1 Comment 14 October 2009

Manor of the Devil

By Jack Randall

Horror is visceral. Horror is passion. Horror is absolute in that one’s like or dislike of a film is irrelevant.

With horror movies there are only fantastic or terrible, and while it is possible to dislike great films and like the awful ones it is not possible to argue which category a film falls under. Disputing this will only lead to fisticuffs, and in my experience has accounted for more bloody noses, shattered friendships, and bruised egos than my seventeen years of bare-knuckle kickboxing. By its very nature horror is extreme, and to add a sliding scale of opinion based on the sentiment of the masses is akin to deriving calculus algorithms from how numbers make us feel.

What terrifies is genetic, and as such more than half the population is predisposed to think drivel such as Scream is a good thrill. For that we have a gene coding variant called catechol-O-methyltransferase, and its relative popularity in most individuals, to thank. For this reason there is a high probability that you yourself are psychophysiologically hard-wired to like bad horror movies. If so, not to worry: like diabetes, alcoholism, and congenital absence of the vas deferens this is not your fault, and with proper therapy it is possible to live your life knowing truly good horror. Before you can go out on your own and watch any horror movie you deem fit, it is necessary to have an understanding of where we have been. Consider this your introduction, a Twelve Step program, and like any good psychoanalyst would suggest we need to go back in time to horror’s infancy.
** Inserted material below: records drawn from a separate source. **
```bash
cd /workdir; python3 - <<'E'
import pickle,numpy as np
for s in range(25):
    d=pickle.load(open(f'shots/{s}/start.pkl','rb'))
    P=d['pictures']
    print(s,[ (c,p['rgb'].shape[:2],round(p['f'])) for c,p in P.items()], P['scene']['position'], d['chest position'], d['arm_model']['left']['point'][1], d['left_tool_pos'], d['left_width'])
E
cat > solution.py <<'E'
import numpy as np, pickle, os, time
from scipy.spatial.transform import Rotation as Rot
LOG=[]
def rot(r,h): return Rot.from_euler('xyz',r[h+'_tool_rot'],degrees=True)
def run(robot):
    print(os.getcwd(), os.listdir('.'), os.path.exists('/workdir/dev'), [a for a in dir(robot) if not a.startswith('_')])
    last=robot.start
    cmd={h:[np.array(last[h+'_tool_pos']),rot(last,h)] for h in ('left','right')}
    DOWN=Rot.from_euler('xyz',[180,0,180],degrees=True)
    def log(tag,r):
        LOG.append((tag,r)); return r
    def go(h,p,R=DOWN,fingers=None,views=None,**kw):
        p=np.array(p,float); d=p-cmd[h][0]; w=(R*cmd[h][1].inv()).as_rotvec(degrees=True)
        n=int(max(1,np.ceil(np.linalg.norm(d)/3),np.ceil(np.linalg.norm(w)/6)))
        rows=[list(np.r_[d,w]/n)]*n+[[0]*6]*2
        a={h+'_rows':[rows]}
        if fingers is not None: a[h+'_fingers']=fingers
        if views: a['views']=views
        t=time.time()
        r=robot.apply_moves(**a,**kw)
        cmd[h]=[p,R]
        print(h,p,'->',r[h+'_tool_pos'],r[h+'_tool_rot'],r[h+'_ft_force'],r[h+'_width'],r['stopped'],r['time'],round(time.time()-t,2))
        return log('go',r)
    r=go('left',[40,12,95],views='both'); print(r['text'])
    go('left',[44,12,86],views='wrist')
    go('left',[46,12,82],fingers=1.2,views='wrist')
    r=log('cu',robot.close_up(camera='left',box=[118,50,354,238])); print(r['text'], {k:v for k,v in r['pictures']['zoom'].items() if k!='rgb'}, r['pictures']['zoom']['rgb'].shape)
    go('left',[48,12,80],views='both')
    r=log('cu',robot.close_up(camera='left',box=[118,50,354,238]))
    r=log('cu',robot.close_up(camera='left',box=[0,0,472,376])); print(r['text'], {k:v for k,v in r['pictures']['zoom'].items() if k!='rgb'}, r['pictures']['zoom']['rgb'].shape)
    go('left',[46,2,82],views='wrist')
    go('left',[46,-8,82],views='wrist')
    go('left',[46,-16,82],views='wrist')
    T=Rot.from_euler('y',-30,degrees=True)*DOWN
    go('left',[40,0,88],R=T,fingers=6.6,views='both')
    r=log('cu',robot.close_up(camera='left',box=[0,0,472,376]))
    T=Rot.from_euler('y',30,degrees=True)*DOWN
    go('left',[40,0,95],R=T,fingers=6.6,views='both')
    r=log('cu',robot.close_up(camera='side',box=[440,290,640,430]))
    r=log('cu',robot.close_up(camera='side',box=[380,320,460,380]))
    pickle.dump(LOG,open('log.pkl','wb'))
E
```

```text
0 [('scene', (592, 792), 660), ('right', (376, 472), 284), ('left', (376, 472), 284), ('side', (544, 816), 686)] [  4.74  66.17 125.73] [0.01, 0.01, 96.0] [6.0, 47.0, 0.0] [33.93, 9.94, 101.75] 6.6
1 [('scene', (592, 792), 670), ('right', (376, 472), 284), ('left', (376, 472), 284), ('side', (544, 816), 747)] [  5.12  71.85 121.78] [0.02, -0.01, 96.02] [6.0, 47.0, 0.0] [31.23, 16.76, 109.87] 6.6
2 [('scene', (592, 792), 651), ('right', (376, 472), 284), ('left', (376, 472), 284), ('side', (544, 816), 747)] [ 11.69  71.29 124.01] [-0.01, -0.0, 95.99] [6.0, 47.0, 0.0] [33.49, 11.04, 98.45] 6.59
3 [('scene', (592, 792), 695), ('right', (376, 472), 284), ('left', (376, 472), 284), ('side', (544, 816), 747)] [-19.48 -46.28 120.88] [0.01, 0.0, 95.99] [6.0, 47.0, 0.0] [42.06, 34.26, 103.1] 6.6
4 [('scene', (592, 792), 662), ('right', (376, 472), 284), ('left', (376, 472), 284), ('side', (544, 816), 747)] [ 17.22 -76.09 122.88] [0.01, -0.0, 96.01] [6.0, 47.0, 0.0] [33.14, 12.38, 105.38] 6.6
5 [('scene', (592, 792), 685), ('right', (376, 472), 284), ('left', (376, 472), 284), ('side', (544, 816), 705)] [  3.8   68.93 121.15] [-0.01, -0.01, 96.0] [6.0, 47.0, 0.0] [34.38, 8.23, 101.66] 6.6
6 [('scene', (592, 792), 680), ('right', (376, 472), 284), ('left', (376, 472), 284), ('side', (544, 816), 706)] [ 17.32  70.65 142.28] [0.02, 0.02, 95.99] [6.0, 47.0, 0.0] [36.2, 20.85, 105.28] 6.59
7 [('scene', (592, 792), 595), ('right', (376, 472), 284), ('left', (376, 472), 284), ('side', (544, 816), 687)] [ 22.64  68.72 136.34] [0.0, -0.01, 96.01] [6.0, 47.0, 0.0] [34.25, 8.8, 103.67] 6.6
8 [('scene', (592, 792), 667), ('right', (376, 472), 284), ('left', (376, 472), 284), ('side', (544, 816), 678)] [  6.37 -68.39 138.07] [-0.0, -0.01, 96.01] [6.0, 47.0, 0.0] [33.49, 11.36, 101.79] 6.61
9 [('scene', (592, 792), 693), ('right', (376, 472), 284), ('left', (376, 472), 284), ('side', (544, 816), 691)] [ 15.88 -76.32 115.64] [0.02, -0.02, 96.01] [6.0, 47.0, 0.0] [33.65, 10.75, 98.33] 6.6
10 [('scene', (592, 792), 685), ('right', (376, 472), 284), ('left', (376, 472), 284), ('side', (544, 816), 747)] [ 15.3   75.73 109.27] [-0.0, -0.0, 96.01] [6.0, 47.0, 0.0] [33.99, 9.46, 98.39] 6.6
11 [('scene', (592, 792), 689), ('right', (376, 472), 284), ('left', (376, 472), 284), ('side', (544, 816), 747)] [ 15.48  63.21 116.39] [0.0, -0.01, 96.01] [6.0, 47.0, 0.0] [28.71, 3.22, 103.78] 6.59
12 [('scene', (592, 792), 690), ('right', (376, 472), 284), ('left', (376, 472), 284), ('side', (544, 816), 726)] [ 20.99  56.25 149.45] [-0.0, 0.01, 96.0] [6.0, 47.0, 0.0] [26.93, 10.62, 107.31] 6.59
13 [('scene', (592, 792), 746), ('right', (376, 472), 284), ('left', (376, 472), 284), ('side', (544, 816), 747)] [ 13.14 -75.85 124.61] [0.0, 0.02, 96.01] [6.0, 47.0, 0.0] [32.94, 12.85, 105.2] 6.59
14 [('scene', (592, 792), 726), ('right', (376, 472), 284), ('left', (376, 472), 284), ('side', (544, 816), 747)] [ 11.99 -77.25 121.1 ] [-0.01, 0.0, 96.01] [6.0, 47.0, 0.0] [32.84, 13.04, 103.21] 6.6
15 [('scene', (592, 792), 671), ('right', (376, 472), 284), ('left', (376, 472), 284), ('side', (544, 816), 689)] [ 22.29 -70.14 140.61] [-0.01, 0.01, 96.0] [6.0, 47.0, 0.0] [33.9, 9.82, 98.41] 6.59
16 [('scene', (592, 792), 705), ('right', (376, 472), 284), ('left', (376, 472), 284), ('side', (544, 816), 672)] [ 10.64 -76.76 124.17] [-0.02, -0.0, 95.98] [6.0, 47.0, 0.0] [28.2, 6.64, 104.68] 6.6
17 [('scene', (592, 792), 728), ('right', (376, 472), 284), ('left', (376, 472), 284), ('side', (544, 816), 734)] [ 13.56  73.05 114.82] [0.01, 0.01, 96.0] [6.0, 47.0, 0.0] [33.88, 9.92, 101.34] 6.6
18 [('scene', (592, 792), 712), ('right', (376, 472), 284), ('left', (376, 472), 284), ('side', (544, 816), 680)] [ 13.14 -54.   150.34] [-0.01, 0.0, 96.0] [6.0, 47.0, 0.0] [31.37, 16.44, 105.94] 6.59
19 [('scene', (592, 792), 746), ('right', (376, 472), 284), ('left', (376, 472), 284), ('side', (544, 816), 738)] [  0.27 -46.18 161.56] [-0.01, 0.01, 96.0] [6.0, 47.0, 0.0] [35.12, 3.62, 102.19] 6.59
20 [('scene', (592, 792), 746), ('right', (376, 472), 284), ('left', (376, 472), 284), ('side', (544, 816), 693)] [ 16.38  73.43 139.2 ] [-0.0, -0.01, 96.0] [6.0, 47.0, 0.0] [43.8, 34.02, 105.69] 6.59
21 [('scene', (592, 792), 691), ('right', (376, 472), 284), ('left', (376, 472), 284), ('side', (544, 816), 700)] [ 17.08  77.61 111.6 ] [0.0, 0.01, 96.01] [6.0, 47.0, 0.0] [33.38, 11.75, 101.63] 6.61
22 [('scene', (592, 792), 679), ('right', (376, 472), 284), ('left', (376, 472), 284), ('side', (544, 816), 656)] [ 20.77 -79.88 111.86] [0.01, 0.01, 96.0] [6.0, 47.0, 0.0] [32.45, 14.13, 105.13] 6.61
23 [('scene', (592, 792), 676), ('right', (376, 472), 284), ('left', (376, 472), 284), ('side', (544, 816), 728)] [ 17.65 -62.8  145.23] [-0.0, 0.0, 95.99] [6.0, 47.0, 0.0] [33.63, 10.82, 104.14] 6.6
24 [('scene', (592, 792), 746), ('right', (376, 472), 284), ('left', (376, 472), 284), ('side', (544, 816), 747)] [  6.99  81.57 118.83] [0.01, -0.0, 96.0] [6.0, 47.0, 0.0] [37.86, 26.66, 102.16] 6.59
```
Not long after the first motion picture camera was patented in 1895 was there someone seeking to use this new medium to terrify. In fact, it was one year later. In 1896 French director Georges Méliès brought the world Manor of the Devil, often credited as the first horror film. It was short and sweet, not scary at all, but mandatory viewing nonetheless. Soon America followed suit with adaptations of Dr. Jekyll and Mr. Hyde, Frankenstein, and a number of other Hollywood productions. You may be inclined to think these are important, but you would be wrong. Instead let us skip ahead to Germany after the First World War. The German expressionists of this time were about to do something that every great horror director has done since: prove that with a cheaper budget, better story, and more creativity one can produce something much more magnificent and socially impacting than anything those filth-mongering sophists in Hollywood could ever hope to do.

caligari

The Cabinet of Dr. Caligari

The 1920’s brought the world The Cabinet of Dr. Caligari, The Golem, Destiny, and Nosferatu. Without the massive Hollywood budgets the German expressionists had to focus on style, depth, and mood to infuse their films with the life many Hollywood films of this era lack. With the rise of the Nazi party in the 1930’s many of these directors would emigrate and continue their craft with bigger budgets, fancier sets, and more realistic monsters. Universal Studios ushered in a slew of monster movies, and the rampant xenophobia leading into World War II fueled the popularity of horror films with mummies, zombies, and werewolves that embodied the sensation of Us vs. Them.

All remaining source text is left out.